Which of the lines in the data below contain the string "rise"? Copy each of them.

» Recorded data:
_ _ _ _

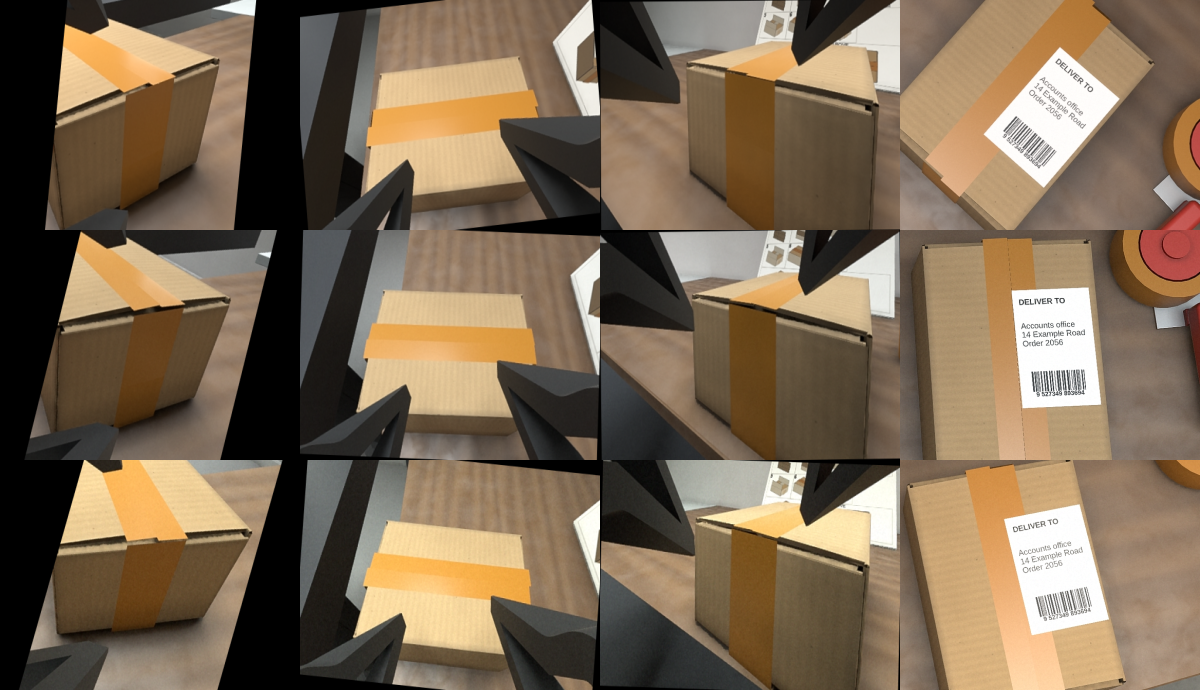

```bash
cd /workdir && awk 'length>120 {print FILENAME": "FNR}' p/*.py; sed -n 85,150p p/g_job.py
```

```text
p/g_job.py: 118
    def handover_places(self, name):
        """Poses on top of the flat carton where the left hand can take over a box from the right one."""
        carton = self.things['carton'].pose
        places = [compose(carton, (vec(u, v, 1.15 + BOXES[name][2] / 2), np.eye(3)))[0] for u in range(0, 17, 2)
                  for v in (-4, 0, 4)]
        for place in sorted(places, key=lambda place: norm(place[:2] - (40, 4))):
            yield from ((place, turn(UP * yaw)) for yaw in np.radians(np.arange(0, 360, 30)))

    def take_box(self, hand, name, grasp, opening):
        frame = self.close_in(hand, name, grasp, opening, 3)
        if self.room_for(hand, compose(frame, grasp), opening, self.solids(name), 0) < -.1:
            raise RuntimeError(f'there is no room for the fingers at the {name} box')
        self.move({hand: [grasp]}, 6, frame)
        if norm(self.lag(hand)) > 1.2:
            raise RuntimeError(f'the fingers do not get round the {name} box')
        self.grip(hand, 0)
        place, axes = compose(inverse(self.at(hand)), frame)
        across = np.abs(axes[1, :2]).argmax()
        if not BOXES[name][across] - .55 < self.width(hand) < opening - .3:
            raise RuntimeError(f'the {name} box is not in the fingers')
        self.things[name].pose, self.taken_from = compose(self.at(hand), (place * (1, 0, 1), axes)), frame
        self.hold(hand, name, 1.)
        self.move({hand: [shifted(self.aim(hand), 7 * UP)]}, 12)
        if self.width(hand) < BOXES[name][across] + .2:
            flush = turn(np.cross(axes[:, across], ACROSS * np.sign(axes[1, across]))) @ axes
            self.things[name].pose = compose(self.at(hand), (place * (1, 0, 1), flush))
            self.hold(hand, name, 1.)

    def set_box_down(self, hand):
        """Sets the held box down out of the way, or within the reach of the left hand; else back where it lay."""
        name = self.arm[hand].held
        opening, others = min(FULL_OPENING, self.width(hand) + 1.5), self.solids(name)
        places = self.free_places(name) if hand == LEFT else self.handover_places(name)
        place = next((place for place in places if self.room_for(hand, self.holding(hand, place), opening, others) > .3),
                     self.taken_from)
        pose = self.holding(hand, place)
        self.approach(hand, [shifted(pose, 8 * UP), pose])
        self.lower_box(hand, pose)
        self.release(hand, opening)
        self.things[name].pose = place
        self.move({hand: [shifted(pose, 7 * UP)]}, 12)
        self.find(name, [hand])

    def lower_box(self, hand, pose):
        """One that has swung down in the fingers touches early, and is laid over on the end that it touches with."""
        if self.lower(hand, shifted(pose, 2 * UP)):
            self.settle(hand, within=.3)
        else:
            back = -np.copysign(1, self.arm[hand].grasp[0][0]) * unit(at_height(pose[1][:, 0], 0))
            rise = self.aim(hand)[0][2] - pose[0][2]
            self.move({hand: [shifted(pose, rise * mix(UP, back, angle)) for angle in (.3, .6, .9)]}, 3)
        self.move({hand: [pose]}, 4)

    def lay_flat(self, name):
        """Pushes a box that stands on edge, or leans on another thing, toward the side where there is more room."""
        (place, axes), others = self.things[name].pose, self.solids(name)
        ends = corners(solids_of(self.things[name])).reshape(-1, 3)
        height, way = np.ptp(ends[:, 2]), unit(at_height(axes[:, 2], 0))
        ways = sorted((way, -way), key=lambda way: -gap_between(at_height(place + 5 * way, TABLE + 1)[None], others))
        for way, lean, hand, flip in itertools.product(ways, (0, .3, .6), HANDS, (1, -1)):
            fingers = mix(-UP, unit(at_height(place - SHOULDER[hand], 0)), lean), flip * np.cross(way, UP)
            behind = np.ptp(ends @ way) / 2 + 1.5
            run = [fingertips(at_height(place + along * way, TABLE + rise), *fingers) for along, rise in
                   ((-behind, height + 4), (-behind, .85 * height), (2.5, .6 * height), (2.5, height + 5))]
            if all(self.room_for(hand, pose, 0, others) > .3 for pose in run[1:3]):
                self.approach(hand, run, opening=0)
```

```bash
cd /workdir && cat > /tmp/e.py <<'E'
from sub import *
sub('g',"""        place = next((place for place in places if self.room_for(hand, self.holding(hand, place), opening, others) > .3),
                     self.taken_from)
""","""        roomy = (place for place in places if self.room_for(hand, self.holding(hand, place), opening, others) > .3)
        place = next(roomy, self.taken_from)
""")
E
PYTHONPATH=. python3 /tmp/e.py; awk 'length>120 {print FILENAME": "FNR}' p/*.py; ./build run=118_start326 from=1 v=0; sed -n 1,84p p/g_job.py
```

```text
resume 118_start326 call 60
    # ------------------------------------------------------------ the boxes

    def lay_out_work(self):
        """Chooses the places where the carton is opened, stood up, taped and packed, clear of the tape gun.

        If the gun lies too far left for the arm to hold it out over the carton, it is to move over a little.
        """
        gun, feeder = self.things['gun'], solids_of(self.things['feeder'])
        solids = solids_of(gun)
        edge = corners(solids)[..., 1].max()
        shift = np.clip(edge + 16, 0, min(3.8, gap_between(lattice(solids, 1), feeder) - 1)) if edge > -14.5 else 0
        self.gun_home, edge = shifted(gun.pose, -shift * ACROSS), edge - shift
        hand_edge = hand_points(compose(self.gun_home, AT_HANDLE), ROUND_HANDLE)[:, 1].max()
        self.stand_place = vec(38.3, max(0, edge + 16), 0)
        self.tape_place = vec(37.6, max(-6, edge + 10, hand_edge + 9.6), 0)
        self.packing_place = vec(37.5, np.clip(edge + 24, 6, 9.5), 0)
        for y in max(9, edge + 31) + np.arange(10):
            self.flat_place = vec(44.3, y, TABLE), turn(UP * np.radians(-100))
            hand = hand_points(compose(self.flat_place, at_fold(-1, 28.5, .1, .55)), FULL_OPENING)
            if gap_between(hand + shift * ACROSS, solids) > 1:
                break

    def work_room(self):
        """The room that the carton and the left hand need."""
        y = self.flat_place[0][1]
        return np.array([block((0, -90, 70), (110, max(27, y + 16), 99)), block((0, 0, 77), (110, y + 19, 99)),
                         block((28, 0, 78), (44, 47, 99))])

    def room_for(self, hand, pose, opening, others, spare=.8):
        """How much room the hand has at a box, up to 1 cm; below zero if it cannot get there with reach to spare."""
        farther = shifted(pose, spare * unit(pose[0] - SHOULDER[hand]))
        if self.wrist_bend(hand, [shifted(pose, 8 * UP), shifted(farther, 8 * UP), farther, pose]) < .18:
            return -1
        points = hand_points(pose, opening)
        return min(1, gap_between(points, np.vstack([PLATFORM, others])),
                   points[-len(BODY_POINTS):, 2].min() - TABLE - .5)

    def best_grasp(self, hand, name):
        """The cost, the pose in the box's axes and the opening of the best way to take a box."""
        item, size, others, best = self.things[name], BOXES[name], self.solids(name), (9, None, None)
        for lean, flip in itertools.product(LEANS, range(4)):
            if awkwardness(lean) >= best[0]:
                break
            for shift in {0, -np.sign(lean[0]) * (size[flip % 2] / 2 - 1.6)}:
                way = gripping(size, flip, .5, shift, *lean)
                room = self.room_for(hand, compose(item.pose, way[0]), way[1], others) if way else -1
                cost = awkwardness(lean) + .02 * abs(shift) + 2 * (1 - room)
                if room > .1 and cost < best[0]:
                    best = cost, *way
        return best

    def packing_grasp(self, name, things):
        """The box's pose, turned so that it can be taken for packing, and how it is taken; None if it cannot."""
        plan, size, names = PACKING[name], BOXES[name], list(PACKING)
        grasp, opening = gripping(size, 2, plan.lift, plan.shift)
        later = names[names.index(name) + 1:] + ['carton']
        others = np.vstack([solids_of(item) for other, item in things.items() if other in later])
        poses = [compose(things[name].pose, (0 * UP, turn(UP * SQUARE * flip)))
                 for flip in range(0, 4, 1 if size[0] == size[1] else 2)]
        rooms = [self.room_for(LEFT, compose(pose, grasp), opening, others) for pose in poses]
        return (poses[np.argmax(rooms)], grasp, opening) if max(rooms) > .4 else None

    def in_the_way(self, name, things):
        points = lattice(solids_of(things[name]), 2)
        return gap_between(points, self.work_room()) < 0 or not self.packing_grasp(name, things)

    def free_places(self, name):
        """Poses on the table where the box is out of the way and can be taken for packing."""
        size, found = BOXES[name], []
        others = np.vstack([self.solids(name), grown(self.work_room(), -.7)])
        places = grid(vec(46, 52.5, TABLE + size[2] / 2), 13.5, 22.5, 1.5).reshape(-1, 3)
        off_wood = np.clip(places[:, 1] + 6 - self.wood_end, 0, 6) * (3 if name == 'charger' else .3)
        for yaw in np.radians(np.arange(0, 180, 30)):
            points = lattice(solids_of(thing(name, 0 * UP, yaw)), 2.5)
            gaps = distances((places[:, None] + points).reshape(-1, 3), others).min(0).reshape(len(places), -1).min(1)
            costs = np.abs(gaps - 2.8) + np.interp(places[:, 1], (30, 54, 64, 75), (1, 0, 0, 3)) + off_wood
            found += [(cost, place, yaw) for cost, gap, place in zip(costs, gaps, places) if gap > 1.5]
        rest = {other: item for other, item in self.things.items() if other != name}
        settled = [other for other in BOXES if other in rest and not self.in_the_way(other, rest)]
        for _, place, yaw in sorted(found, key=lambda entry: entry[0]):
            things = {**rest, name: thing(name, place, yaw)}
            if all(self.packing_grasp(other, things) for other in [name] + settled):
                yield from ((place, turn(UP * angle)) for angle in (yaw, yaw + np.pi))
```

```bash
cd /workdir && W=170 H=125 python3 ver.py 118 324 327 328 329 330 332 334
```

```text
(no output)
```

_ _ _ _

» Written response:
            rise = self.aim(hand)[0][2] - pose[0][2]
            self.move({hand: [shifted(pose, rise * mix(UP, back, angle)) for angle in (.3, .6, .9)]}, 3)
            run = [fingertips(at_height(place + along * way, TABLE + rise), *fingers) for along, rise in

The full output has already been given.